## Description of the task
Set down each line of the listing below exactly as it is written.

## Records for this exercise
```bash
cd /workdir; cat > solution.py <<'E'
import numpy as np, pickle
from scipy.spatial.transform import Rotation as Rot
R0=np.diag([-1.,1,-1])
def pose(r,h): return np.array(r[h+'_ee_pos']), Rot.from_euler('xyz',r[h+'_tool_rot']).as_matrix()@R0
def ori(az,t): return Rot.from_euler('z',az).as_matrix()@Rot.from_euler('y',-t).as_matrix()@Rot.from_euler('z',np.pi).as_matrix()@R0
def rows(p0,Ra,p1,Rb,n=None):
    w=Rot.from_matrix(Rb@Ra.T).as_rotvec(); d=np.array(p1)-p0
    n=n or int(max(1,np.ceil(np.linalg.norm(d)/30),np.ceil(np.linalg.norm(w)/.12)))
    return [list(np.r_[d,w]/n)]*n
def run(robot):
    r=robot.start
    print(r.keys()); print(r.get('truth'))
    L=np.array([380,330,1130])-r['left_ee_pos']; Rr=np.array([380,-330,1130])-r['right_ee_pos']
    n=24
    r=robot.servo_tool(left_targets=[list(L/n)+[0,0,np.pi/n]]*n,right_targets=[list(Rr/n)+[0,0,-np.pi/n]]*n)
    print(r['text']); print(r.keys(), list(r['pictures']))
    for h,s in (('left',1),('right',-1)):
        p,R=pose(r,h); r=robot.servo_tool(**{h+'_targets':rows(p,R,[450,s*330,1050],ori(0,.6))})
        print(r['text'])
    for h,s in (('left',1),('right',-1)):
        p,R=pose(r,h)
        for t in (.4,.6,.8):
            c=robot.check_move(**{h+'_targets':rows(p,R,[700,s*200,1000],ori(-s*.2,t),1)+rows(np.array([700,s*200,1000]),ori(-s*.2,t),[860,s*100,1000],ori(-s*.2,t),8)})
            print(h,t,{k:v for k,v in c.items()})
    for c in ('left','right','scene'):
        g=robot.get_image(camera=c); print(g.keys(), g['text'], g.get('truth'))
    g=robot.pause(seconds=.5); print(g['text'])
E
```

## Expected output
```bash
cd /workdir; cat > solution.py <<'E'
import numpy as np, pickle
from scipy.spatial.transform import Rotation as Rot
R0=np.diag([-1.,1,-1])
def pose(r,h): return np.array(r[h+'_ee_pos']), Rot.from_euler('xyz',r[h+'_tool_rot']).as_matrix()@R0
def ori(az,t): return Rot.from_euler('z',az).as_matrix()@Rot.from_euler('y',-t).as_matrix()@Rot.from_euler('z',np.pi).as_matrix()@R0
def rows(p0,Ra,p1,Rb,n=None):
    w=Rot.from_matrix(Rb@Ra.T).as_rotvec(); d=np.array(p1)-p0
    n=n or int(max(1,np.ceil(np.linalg.norm(d)/30),np.ceil(np.linalg.norm(w)/.12)))
    return [list(np.r_[d,w]/n)]*n
def run(robot):
    r=robot.start
    print(r.keys()); print(r.get('truth'))
    L=np.array([380,330,1130])-r['left_ee_pos']; Rr=np.array([380,-330,1130])-r['right_ee_pos']
    n=24
    r=robot.servo_tool(left_targets=[list(L/n)+[0,0,np.pi/n]]*n,right_targets=[list(Rr/n)+[0,0,-np.pi/n]]*n)
    print(r['text']); print(r.keys(), list(r['pictures']))
    for h,s in (('left',1),('right',-1)):
        p,R=pose(r,h); r=robot.servo_tool(**{h+'_targets':rows(p,R,[450,s*330,1050],ori(0,.6))})
        print(r['text'])
    for h,s in (('left',1),('right',-1)):
        p,R=pose(r,h)
        for t in (.4,.6,.8):
            c=robot.check_move(**{h+'_targets':rows(p,R,[700,s*200,1000],ori(-s*.2,t),1)+rows(np.array([700,s*200,1000]),ori(-s*.2,t),[860,s*100,1000],ori(-s*.2,t),8)})
            print(h,t,{k:v for k,v in c.items()})
    for c in ('left','right','scene'):
        g=robot.get_image(camera=c); print(g.keys(), g['text'], g.get('truth'))
    g=robot.pause(seconds=.5); print(g['text'])
E
```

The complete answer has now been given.